Measuring Fukushima’s Impact: How Geeks and Hackers Got Geiger Counters to the Masses
In March 2011, an unknown amount of radiation was released into the atmosphere after a powerful tsunami slammed into the Fukushima Dai-ichi nuclear reactors on the Pacific coast in Japan. Because people had little access to detailed information about radiation levels, they bought up every Geiger counter they could find in stores and online. Soon the counters were all but sold out worldwide, and in Japan a grey market of shoddy Geiger counters sprouted up, some with faulty or fake parts.
Now, as workers at the plant attempt to move 1,500 highly radioactive spent fuel rods from Unit 4, the most heavily damaged reactor, the risk of radioactive contamination is escalated. The rods, housed in a damaged and leaking concrete pool 100 feet above the plant’s floor, are being moved to a second enclosed pool where it’s hoped they’ll be secure if another earthquake hits Japan’s coast.
The situation at Fukushima has received limited coverage in the Western media, but many scientists have grave concerns about the health and safety ramifications of the procedure — which has never been tried before — should something go wrong.
In a phone interview, Harvey Wasserman of Nukefree.org emphasized the gravity of the situation.
“God forbid they drop a rod, or another earthquake occurs,” he said.
A mistake in the procedure could be catastrophic. The tightly packed rods together contain 14,000 times the radiation released by the Hiroshima bomb, according to Reuters.
Fortunately, the world will not be in the dark should this happen. Hundreds of ordinary people are contributing to a crowdsourced effort to collect data on radiation levels for scientists and ordinary citizens to use and interpret. The project was launched by SafeCast, an organization formed in the wake of the 2011 earthquake to supplement the sparse data provided by the Japanese government on radiation travel patterns.
“We were completely appalled that there was no way to get this data,” SafeCast co-founder Sean Bonner said, “and that people couldn’t see what was happening to their environment.”
Through online collaboration with scientists and programmers, Bonner and his collaborators engineered an easily reproducible and highly accurate GPS-enabled Geiger counter, which they call the bGeigie. They distributed the first batch of 100 to volunteers who crisscrossed Japan in cars, delivery vehicles, and on foot, collecting data on radiation unmatched in scope and accuracy. To make the information from the bGeigies widely available, SafeCast publishes copyright-free maps of the readings that come in from the devices.
The maps, which can be viewed online or on smart phones and tablets via the free SafeCast app, provide large amounts of real-time radiation data that can be compared to previous readings. The maps can also be adjusted to display data provided by government agencies on radiation levels. (In case you’re wondering, SafeCast data currently shows no significant increase in radiation on the Pacific Rim since the Fukushima disaster.)
The project has produced almost 14 million data points so far, making it the preferred reference for Yahoo! Japan and the Fukushima Prefecture government, which both used SafeCast data to create their own maps.
Data from independent groups like SafeCast along with data from the United States Department of Energy aerial monitoring helped correct the poorly planned evacuation zones hastily put together in the weeks after the accident, said SafeCast co-founder Pieter Franken in an interview with Boston Public Radio.
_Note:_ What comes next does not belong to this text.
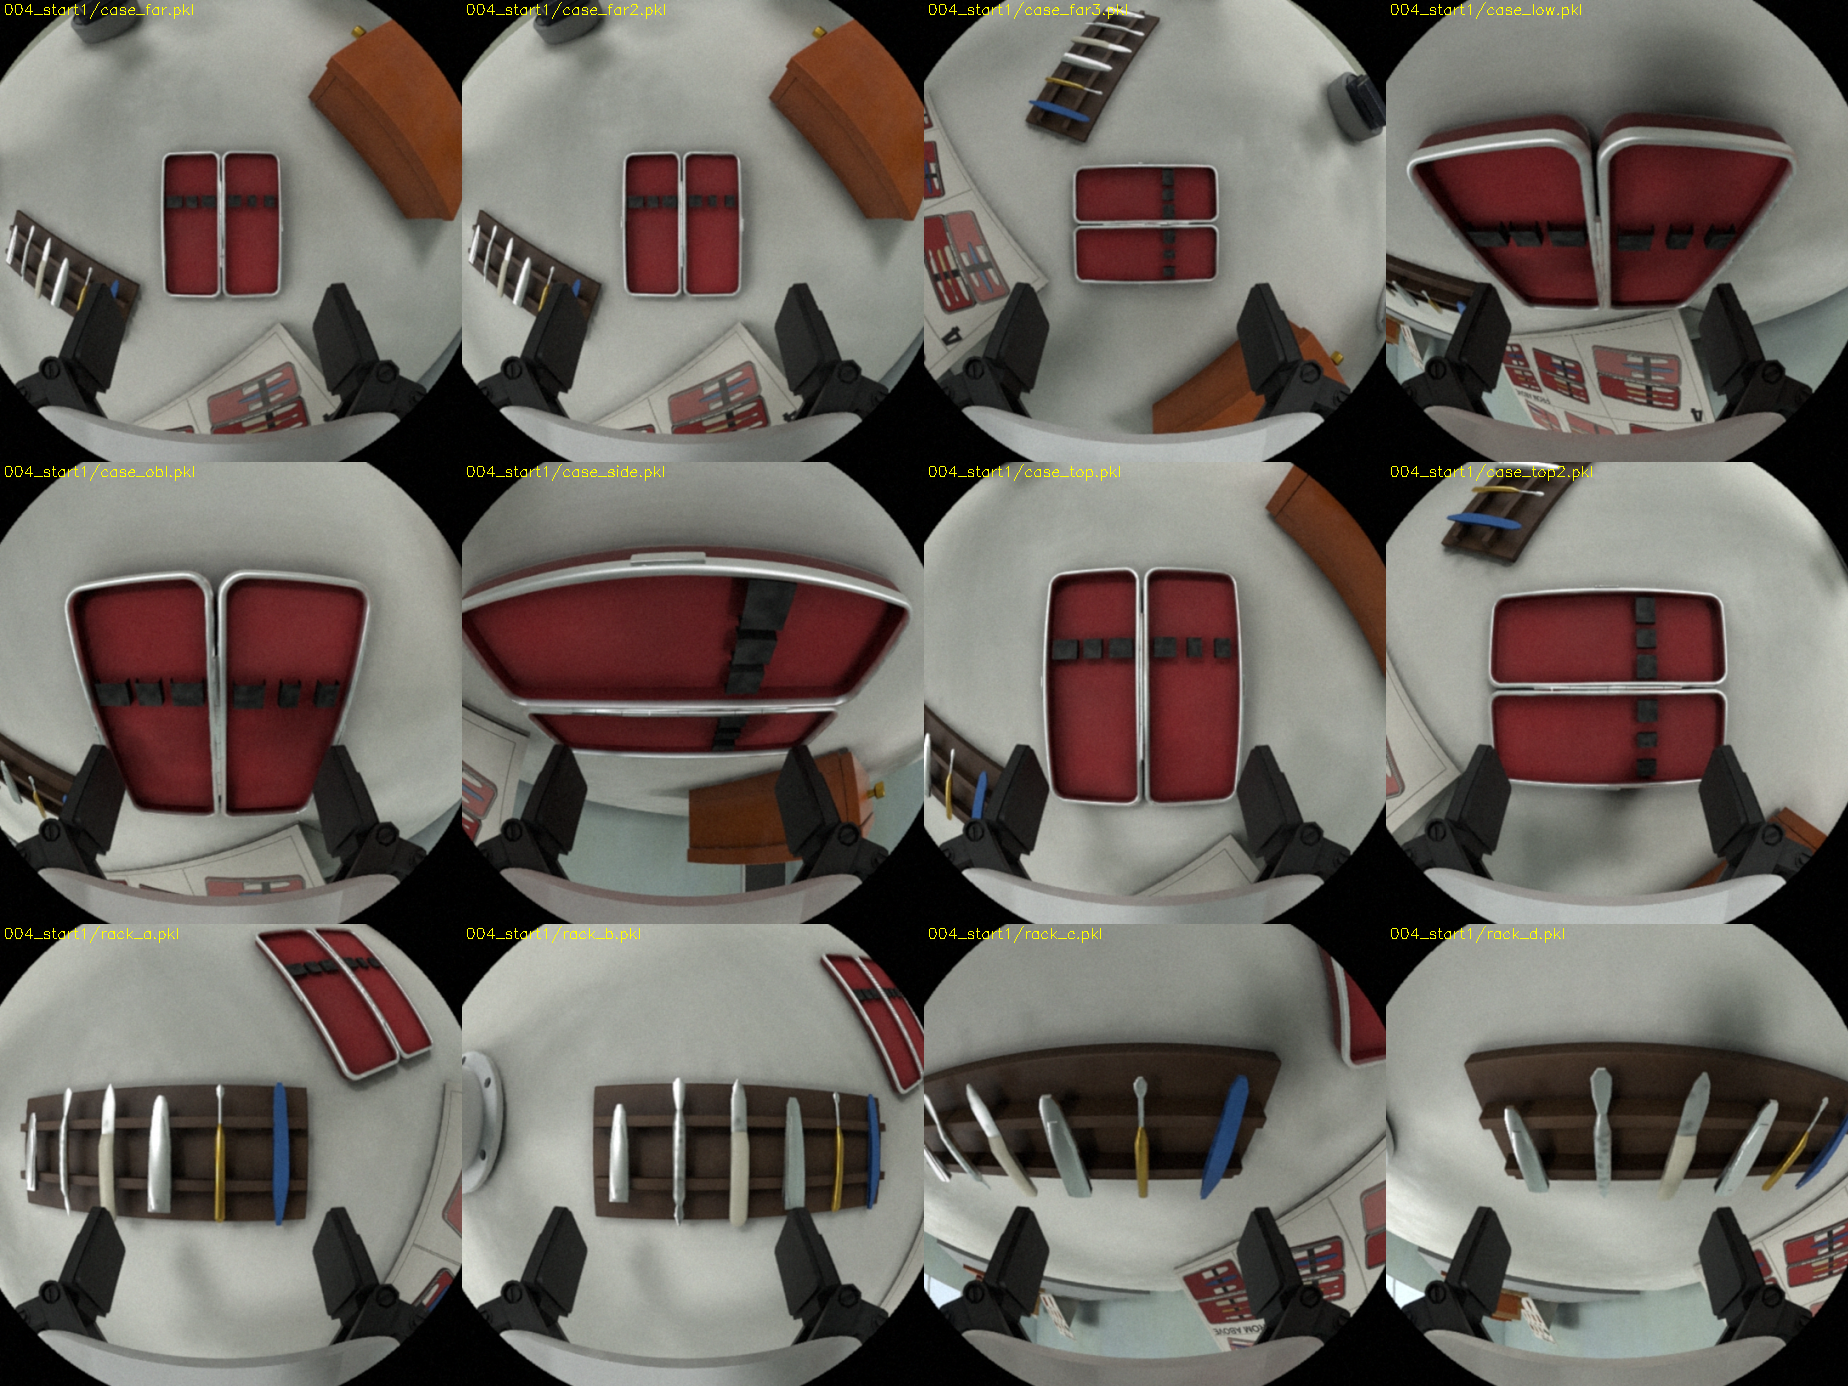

The organization has also stepped into the role of unofficial watchdog on the decontamination efforts, and released a detailed report on the Japanese government’s efforts to clean up several highly contaminated areas.
The maps bring a level of detail that Bonner says was missing in the past, when radiation readings were published as averages for entire cities. This breadth of data offered by SafeCast, said Michael Bradbury, CEO of Seattle-based science news site RealScience, will make it possible to react more efficiently the next time a nuclear crisis occurs.
“When you have a large number of people collecting samples,” Bradbury said in an email, “a form of crowdsourcing helps to confirm numbers and provide a more accurate picture of what’s really happening on the ground.”